Think

All this talk about thinking got me thinking about thinking. What is it that we think about? Once I started to think about it, apparently it seems that I think about lots of things.

This was many years ago – the company I was working for had, for whatever reason, decided to move its computer operations to a new data centre. I was part of a team invited to a tour of the new facilities.

As we were shown around the offices, I couldn’t help but notice that standing on every employee’s desk was a small folded card. The word – THINK – was printed in bold letters on both sides of the card. I was somewhat perplexed, so I asked what they were for. With some patronising overtones, I was enthusiastically told – like this was some super gift to mankind – that they were there to remind people to think. I got the feeling that I had just been given a peek inside the doors of the inner circle, and I should have felt honoured!

Perhaps these cards were a gimmicky desk-top version of the proverbial “Thinking Cap”. The thought crossed my mind that maybe they should also remind these same people to breathe since they were incapable of thinking by themselves. This company unashamedly flaunted the notion they only hire the very best, so I just wondered where they found so many non-thinkers.

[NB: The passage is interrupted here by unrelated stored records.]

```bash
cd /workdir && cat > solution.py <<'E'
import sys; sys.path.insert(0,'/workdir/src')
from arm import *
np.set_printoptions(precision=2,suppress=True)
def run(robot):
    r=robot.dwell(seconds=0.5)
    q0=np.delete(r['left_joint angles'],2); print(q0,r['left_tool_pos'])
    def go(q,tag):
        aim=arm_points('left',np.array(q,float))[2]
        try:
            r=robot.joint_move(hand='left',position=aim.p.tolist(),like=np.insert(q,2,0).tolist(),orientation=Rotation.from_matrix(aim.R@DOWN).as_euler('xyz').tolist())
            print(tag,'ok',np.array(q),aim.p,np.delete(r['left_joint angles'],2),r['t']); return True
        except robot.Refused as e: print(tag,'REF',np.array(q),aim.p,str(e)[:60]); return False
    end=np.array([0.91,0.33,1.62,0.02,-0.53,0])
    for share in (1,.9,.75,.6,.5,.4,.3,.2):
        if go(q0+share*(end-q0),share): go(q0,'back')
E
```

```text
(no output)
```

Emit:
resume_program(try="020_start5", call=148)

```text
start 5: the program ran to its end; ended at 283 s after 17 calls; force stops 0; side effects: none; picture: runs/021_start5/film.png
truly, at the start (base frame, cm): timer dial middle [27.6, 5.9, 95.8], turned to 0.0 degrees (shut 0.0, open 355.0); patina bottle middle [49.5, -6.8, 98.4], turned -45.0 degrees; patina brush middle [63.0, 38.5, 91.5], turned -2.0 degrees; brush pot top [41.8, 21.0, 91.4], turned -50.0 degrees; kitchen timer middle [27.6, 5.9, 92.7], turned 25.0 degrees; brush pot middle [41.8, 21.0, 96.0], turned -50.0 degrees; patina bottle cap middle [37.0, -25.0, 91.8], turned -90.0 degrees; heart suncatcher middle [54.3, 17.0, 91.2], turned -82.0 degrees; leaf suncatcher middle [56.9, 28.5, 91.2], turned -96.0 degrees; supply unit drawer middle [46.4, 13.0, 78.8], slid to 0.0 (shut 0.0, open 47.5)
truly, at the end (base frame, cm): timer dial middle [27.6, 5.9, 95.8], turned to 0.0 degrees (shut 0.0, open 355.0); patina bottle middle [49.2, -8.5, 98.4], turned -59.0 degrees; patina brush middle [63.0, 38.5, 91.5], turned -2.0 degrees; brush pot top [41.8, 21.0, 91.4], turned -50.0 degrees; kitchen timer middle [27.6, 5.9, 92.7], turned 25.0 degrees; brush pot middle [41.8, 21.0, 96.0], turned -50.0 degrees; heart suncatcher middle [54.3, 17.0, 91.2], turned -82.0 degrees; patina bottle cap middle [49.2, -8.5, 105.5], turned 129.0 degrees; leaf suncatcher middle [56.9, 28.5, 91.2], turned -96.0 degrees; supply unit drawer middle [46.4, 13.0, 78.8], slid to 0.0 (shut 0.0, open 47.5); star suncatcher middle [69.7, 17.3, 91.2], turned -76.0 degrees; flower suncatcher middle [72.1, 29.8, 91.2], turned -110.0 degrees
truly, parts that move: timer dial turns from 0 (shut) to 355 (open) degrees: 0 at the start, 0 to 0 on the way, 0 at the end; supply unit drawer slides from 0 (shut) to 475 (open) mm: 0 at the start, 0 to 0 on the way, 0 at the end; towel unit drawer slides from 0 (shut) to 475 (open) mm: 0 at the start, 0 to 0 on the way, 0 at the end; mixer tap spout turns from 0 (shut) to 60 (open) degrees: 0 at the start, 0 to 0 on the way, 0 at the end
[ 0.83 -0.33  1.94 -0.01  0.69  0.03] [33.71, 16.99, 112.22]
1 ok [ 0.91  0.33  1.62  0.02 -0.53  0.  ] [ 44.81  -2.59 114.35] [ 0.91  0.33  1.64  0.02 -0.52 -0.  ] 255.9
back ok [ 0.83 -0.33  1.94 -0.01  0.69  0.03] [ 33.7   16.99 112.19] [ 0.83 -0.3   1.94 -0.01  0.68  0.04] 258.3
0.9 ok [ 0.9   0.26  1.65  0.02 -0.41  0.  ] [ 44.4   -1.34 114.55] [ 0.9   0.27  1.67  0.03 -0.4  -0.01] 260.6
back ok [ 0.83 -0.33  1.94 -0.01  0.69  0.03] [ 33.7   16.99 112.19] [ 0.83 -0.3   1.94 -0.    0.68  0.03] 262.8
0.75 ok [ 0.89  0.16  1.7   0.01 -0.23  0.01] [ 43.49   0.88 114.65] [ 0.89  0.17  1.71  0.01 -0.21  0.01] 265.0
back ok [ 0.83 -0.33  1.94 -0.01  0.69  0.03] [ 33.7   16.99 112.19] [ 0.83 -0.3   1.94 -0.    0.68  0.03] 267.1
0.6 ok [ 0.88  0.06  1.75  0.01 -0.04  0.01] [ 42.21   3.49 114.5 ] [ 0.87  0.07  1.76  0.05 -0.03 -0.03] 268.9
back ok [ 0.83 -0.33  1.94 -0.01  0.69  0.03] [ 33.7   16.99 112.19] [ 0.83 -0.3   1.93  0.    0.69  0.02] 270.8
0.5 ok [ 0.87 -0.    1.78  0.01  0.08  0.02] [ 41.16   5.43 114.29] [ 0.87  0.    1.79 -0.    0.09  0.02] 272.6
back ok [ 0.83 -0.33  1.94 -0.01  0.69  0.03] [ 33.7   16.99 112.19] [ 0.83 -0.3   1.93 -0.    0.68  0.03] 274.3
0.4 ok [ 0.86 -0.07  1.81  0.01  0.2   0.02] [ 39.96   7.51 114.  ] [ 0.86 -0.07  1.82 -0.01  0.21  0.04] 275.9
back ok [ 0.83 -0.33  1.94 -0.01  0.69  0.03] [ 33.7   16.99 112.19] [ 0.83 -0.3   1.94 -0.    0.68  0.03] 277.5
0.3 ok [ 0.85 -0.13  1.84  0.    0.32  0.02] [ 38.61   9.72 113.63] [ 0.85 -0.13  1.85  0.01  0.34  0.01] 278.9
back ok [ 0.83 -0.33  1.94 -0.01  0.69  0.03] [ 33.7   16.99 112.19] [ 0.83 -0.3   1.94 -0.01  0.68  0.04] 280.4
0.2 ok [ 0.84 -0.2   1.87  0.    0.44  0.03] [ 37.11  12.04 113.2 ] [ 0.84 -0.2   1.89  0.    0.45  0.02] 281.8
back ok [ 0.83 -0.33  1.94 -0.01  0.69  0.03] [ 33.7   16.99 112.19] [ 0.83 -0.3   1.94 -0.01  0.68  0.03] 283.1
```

The French philosopher Rene Descartes once said, “I think, therefore I am.” So, since these sorry souls at this company needed to be reminded to think, I deduced that the cards were perhaps a humanitarian effort to prevent them from a life of non-existence.

Sometime after that experience, which incidentally was my only memory of that tour, I heard the expression, “Think outside the Box”.

Wow! Really?

Did that same company invent that little gem – an upgrade to Version 2, perhaps?

Not only do we have to prompt people to think so they can exist, but we also have to supply them with boxes to help them think. Perhaps the practice of thinking outside the box was a step towards weening them off their life-threatening dependence upon boxes.

That’s when I started to think about Schrodinger’s Cat! Would the cat inside the box be thinking about whether it was alive or dead? Or as Schrodinger pointed out, would anyone thinking outside the box know if the cat was either dead or alive, or even what it was thinking. It’s all too quantum.

Hercule Poirot, a character created by Agatha Christie, would frequently remind his associate, Captain Hastings, to use the ‘little grey cells’, referring to the brain. Perhaps it is time to throw away the prompts, the virtual caps, and all the silly boxes, and start using our little grey cells.

All this talk about thinking got me thinking about thinking. What is it that we think about? Once I started to think about it, apparently, it seems that I think about lots of things. Perhaps I’m just paranoid about the Descartes Effect – if I stop thinking, I might just fade away.

But let’s get serious for a moment. Here is what I often think about –

  1. What and Why. These are the analytical question.
  2.  When and Where. These are the investigative questions.
  3.  Who and How. These are the solution questions.